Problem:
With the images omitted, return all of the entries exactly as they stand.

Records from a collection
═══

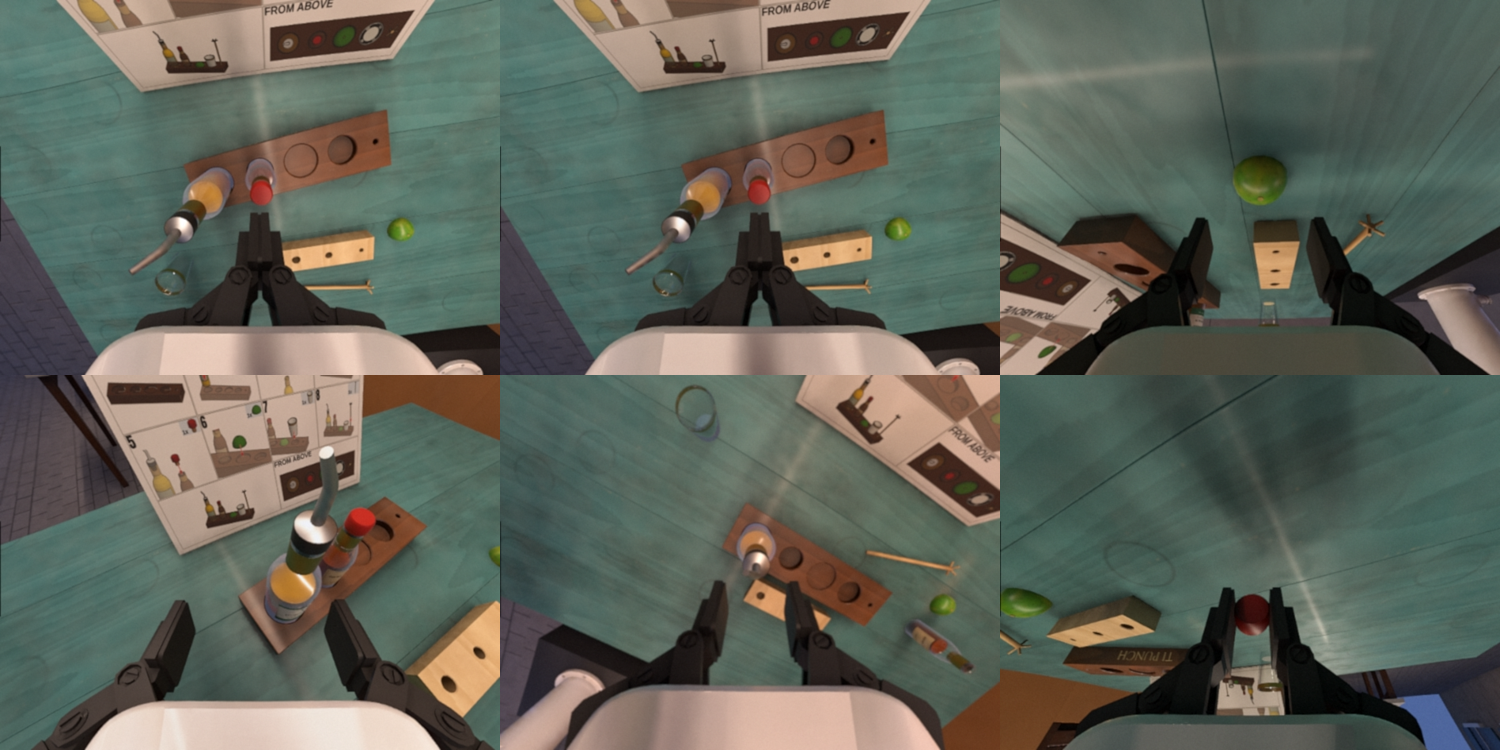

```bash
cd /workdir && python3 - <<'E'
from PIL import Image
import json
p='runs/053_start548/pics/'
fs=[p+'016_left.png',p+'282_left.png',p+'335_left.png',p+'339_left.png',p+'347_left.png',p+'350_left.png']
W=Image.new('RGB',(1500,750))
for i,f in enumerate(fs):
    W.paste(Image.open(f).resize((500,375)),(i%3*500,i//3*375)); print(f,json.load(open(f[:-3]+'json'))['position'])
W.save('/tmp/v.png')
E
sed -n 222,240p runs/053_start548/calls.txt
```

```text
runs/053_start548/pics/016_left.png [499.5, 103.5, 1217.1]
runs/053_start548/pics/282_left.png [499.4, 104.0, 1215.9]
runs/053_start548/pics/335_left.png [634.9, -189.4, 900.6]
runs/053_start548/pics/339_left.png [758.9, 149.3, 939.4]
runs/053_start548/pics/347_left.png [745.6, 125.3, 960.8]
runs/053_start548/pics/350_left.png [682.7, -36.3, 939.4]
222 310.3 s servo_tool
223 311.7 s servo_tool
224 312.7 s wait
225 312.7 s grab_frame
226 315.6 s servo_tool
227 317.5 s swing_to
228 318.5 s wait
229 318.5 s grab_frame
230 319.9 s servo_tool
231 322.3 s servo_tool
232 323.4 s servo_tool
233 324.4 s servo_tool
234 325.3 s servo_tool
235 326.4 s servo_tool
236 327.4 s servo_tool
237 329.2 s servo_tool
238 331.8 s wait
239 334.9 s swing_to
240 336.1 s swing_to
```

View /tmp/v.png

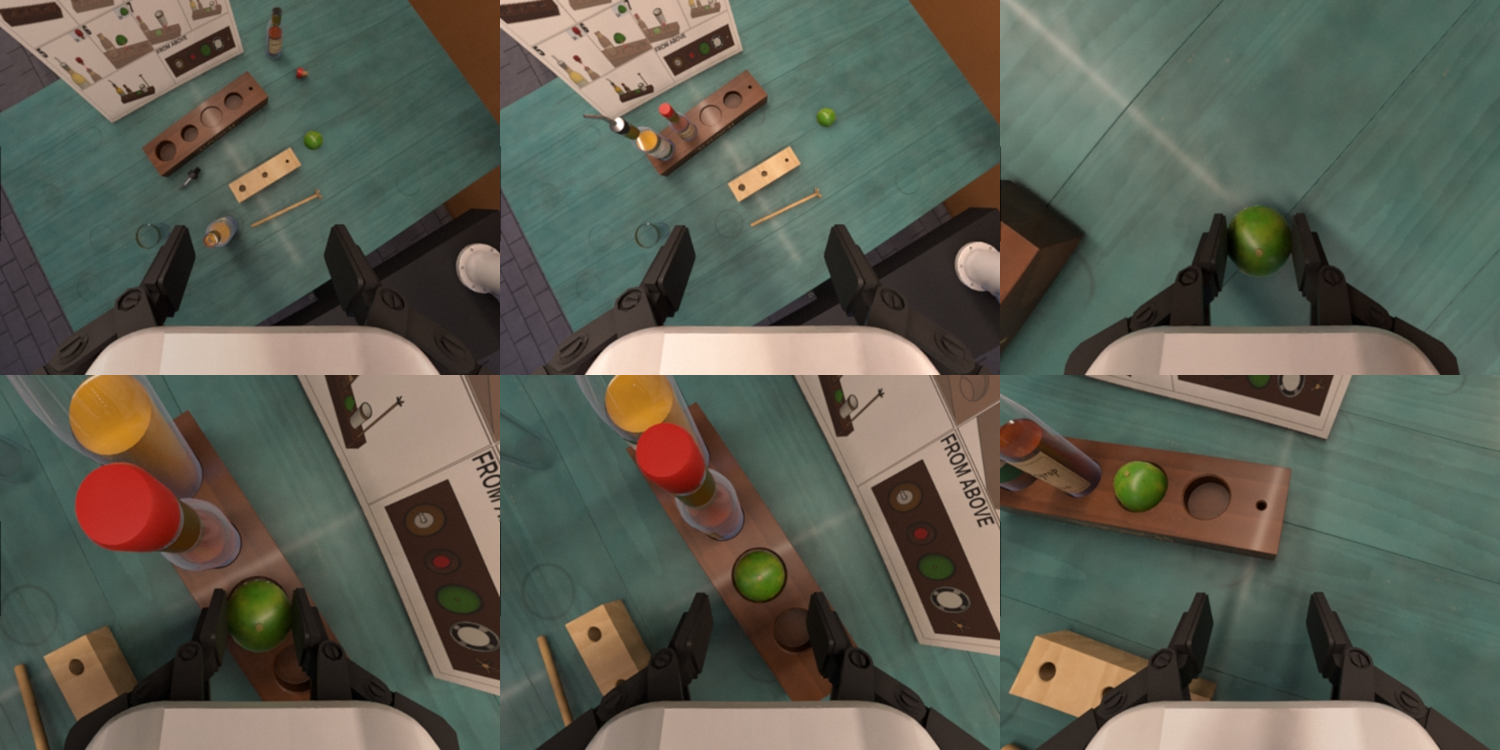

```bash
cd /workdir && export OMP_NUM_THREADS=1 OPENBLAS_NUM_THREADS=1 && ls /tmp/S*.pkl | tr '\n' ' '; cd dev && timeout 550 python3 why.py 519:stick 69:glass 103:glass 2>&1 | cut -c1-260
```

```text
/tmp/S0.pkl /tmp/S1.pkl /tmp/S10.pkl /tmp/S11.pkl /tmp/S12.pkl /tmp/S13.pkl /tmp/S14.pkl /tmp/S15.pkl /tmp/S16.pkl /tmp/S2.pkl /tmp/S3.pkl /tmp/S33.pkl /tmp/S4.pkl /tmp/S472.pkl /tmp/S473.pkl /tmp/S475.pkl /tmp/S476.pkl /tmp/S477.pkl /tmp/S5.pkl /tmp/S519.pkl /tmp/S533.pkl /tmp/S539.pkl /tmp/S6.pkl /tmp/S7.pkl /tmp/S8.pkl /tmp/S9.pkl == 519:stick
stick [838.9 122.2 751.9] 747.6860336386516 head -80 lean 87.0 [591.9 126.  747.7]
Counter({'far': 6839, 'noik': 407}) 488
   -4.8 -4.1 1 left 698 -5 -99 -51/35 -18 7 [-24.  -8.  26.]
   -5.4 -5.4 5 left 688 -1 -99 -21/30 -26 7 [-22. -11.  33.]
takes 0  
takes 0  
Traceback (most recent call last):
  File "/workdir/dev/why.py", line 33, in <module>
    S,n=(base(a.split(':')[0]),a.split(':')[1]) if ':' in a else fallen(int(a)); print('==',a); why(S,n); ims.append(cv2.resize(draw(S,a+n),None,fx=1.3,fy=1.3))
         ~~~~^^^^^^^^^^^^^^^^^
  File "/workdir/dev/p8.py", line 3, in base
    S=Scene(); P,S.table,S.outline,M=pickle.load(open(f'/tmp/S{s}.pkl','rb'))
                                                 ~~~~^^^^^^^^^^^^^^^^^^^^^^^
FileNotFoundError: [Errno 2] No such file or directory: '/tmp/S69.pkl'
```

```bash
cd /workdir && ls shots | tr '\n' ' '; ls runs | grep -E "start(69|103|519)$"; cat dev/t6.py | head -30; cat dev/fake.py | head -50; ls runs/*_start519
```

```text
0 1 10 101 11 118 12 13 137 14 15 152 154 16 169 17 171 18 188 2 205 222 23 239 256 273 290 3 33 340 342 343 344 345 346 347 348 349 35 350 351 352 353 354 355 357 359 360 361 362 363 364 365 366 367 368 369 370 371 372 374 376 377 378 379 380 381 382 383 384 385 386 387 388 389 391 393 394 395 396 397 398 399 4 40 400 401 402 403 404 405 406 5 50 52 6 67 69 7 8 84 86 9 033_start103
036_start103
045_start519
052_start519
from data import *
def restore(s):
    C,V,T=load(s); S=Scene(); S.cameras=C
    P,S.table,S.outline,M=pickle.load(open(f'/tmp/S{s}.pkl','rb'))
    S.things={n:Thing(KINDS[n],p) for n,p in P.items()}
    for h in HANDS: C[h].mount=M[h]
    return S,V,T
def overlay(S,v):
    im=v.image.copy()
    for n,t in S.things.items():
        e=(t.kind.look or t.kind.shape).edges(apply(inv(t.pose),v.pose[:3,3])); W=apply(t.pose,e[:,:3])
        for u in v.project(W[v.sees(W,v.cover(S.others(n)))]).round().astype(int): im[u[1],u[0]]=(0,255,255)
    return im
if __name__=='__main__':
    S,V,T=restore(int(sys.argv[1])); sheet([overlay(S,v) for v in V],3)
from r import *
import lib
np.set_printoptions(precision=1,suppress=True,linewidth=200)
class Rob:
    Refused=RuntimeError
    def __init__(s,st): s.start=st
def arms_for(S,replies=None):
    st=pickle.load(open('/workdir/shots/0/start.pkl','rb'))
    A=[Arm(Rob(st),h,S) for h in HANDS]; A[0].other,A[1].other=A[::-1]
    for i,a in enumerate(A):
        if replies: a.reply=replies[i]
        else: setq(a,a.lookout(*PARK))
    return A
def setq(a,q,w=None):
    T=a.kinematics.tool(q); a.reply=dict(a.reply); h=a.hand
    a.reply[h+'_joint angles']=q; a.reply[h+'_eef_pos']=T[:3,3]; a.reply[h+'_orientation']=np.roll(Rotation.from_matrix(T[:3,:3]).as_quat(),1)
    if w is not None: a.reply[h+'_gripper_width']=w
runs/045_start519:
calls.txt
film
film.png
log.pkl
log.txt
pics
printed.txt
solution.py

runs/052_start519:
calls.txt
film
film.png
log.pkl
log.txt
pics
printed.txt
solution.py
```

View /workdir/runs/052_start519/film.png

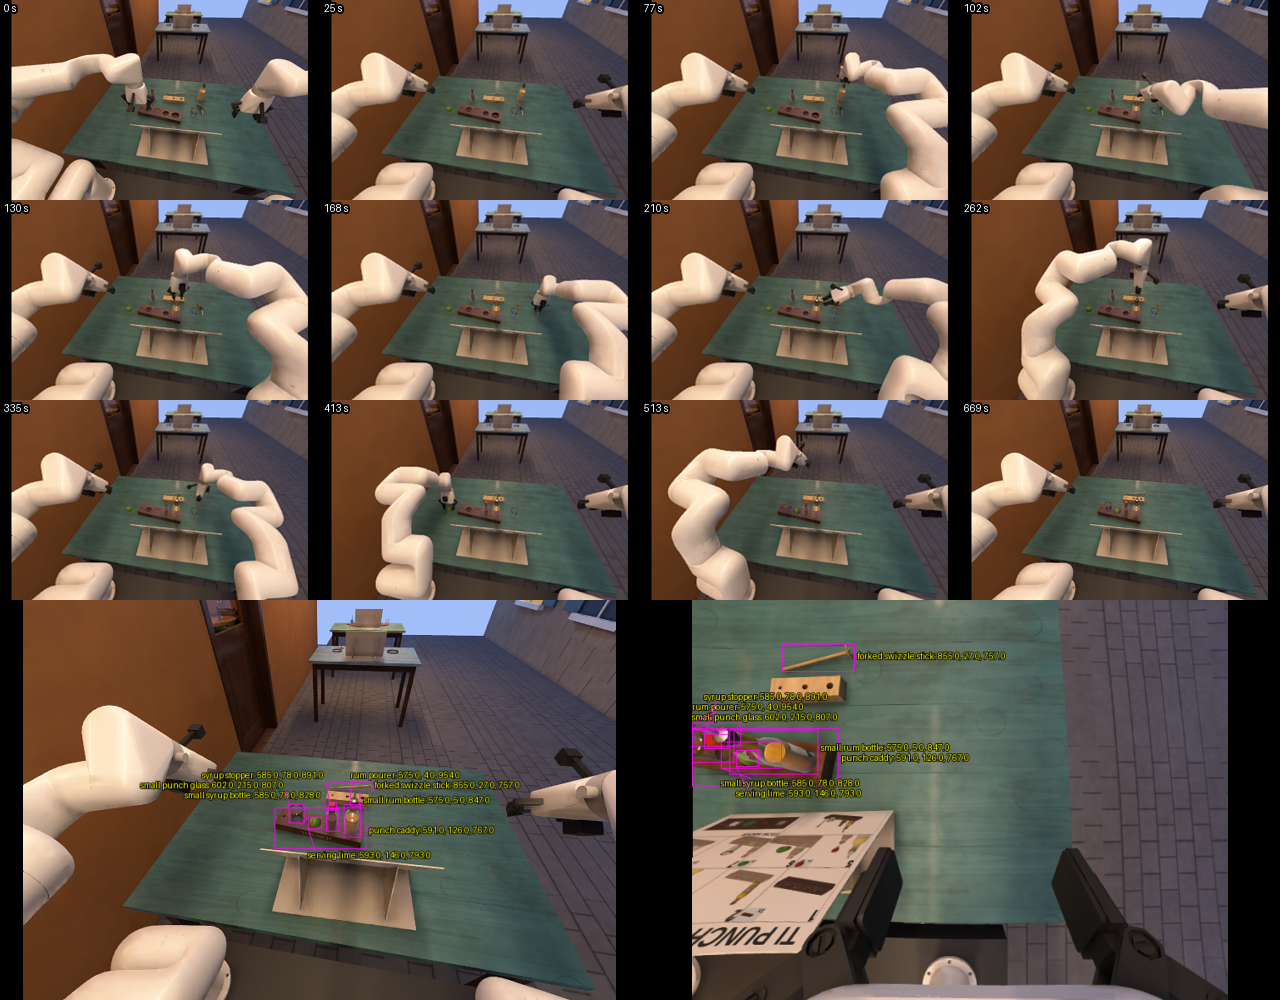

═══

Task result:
```bash
cd /workdir && python3 - <<'E'
from PIL import Image
import json
p='runs/053_start548/pics/'
fs=[p+'016_left.png',p+'282_left.png',p+'335_left.png',p+'339_left.png',p+'347_left.png',p+'350_left.png']
W=Image.new('RGB',(1500,750))
for i,f in enumerate(fs):
    W.paste(Image.open(f).resize((500,375)),(i%3*500,i//3*375)); print(f,json.load(open(f[:-3]+'json'))['position'])
W.save('/tmp/v.png')
E
sed -n 222,240p runs/053_start548/calls.txt
```

```text
runs/053_start548/pics/016_left.png [499.5, 103.5, 1217.1]
runs/053_start548/pics/282_left.png [499.4, 104.0, 1215.9]
runs/053_start548/pics/335_left.png [634.9, -189.4, 900.6]
runs/053_start548/pics/339_left.png [758.9, 149.3, 939.4]
runs/053_start548/pics/347_left.png [745.6, 125.3, 960.8]
runs/053_start548/pics/350_left.png [682.7, -36.3, 939.4]
222 310.3 s servo_tool
223 311.7 s servo_tool
224 312.7 s wait
225 312.7 s grab_frame
226 315.6 s servo_tool
227 317.5 s swing_to
228 318.5 s wait
229 318.5 s grab_frame
230 319.9 s servo_tool
231 322.3 s servo_tool
232 323.4 s servo_tool
233 324.4 s servo_tool
234 325.3 s servo_tool
235 326.4 s servo_tool
236 327.4 s servo_tool
237 329.2 s servo_tool
238 331.8 s wait
239 334.9 s swing_to
240 336.1 s swing_to
```

View /tmp/v.png


```bash
cd /workdir && export OMP_NUM_THREADS=1 OPENBLAS_NUM_THREADS=1 && ls /tmp/S*.pkl | tr '\n' ' '; cd dev && timeout 550 python3 why.py 519:stick 69:glass 103:glass 2>&1 | cut -c1-260
```

```text
/tmp/S0.pkl /tmp/S1.pkl /tmp/S10.pkl /tmp/S11.pkl /tmp/S12.pkl /tmp/S13.pkl /tmp/S14.pkl /tmp/S15.pkl /tmp/S16.pkl /tmp/S2.pkl /tmp/S3.pkl /tmp/S33.pkl /tmp/S4.pkl /tmp/S472.pkl /tmp/S473.pkl /tmp/S475.pkl /tmp/S476.pkl /tmp/S477.pkl /tmp/S5.pkl /tmp/S519.pkl /tmp/S533.pkl /tmp/S539.pkl /tmp/S6.pkl /tmp/S7.pkl /tmp/S8.pkl /tmp/S9.pkl == 519:stick
stick [838.9 122.2 751.9] 747.6860336386516 head -80 lean 87.0 [591.9 126.  747.7]
Counter({'far': 6839, 'noik': 407}) 488
   -4.8 -4.1 1 left 698 -5 -99 -51/35 -18 7 [-24.  -8.  26.]
   -5.4 -5.4 5 left 688 -1 -99 -21/30 -26 7 [-22. -11.  33.]
takes 0  
takes 0  
Traceback (most recent call last):
  File "/workdir/dev/why.py", line 33, in <module>
    S,n=(base(a.split(':')[0]),a.split(':')[1]) if ':' in a else fallen(int(a)); print('==',a); why(S,n); ims.append(cv2.resize(draw(S,a+n),None,fx=1.3,fy=1.3))
         ~~~~^^^^^^^^^^^^^^^^^
  File "/workdir/dev/p8.py", line 3, in base
    S=Scene(); P,S.table,S.outline,M=pickle.load(open(f'/tmp/S{s}.pkl','rb'))
                                                 ~~~~^^^^^^^^^^^^^^^^^^^^^^^
FileNotFoundError: [Errno 2] No such file or directory: '/tmp/S69.pkl'
```

```bash
cd /workdir && ls shots | tr '\n' ' '; ls runs | grep -E "start(69|103|519)$"; cat dev/t6.py | head -30; cat dev/fake.py | head -50; ls runs/*_start519
```

```text
0 1 10 101 11 118 12 13 137 14 15 152 154 16 169 17 171 18 188 2 205 222 23 239 256 273 290 3 33 340 342 343 344 345 346 347 348 349 35 350 351 352 353 354 355 357 359 360 361 362 363 364 365 366 367 368 369 370 371 372 374 376 377 378 379 380 381 382 383 384 385 386 387 388 389 391 393 394 395 396 397 398 399 4 40 400 401 402 403 404 405 406 5 50 52 6 67 69 7 8 84 86 9 033_start103
036_start103
045_start519
052_start519
from data import *
def restore(s):
    C,V,T=load(s); S=Scene(); S.cameras=C
    P,S.table,S.outline,M=pickle.load(open(f'/tmp/S{s}.pkl','rb'))
    S.things={n:Thing(KINDS[n],p) for n,p in P.items()}
    for h in HANDS: C[h].mount=M[h]
    return S,V,T
def overlay(S,v):
    im=v.image.copy()
    for n,t in S.things.items():
        e=(t.kind.look or t.kind.shape).edges(apply(inv(t.pose),v.pose[:3,3])); W=apply(t.pose,e[:,:3])
        for u in v.project(W[v.sees(W,v.cover(S.others(n)))]).round().astype(int): im[u[1],u[0]]=(0,255,255)
    return im
if __name__=='__main__':
    S,V,T=restore(int(sys.argv[1])); sheet([overlay(S,v) for v in V],3)
from r import *
import lib
np.set_printoptions(precision=1,suppress=True,linewidth=200)
class Rob:
    Refused=RuntimeError
    def __init__(s,st): s.start=st
def arms_for(S,replies=None):
    st=pickle.load(open('/workdir/shots/0/start.pkl','rb'))
    A=[Arm(Rob(st),h,S) for h in HANDS]; A[0].other,A[1].other=A[::-1]
    for i,a in enumerate(A):
        if replies: a.reply=replies[i]
        else: setq(a,a.lookout(*PARK))
    return A
def setq(a,q,w=None):
    T=a.kinematics.tool(q); a.reply=dict(a.reply); h=a.hand
    a.reply[h+'_joint angles']=q; a.reply[h+'_eef_pos']=T[:3,3]; a.reply[h+'_orientation']=np.roll(Rotation.from_matrix(T[:3,:3]).as_quat(),1)
    if w is not None: a.reply[h+'_gripper_width']=w
runs/045_start519:
calls.txt
film
film.png
log.pkl
log.txt
pics
printed.txt
solution.py

runs/052_start519:
calls.txt
film
film.png
log.pkl
log.txt
pics
printed.txt
solution.py
```

View /workdir/runs/052_start519/film.png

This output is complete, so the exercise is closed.